In one sense, the self is dissolved into a web of beliefs that has no center. However, it is still convenient to differentiate between _my_ beliefs and _your_ beliefs. As long as it remains so, until we become like Orson Scott Card's "buggers" (or "Formics" in the later novels), we can differentiate between individuals. As long as we can say, "I believe this and you do not," we can differentiate ourselves in at least a weak sense.
Chris said:
As for the other part, the usefulness as you call it there also rises some problems because it is a hard to say what indeed is useful - maybe it is 'the most calamitious stupidity of which we shall perish some day' as the Plato of modern times said, who knows.
Matt:
Ah, but Wittgensteinians like us aren't phased by the skeptic anymore. We may not "know" in any Kantian sense whether what we call useful is really useful, but for the pragmatist, there's no reason to differentiate between "useful" and "actually useful." Things are useful based on our projects and purposes. Usefulness is determined by _us_ and the only way we decide such issues is by hashing it out between ourselves, arguing for different viewpoints and experimenting with different habits and proposals.
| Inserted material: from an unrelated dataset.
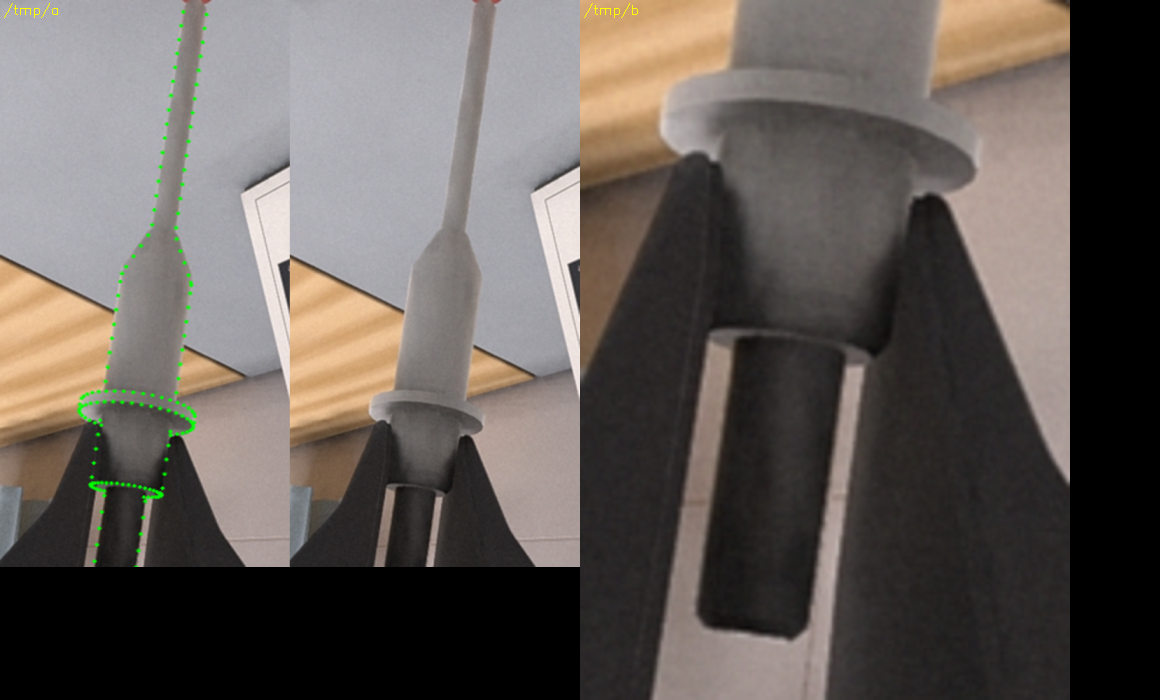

Usefulness is decided, in this way, the same way Dynamic Quality is: by history. By being able to look back with 20/20 hindsight and say, "That was a good idea," or "Ooh, that sucked." You said it before as a good post-Darwinian: cultural evolution, like biological evolution, is decided by the winners. There is no transcendental viewpoint, no "God's-eye view" as Putnam said, no "skyhook" as Dennett said, and contra Nagel, no "view from nowhere."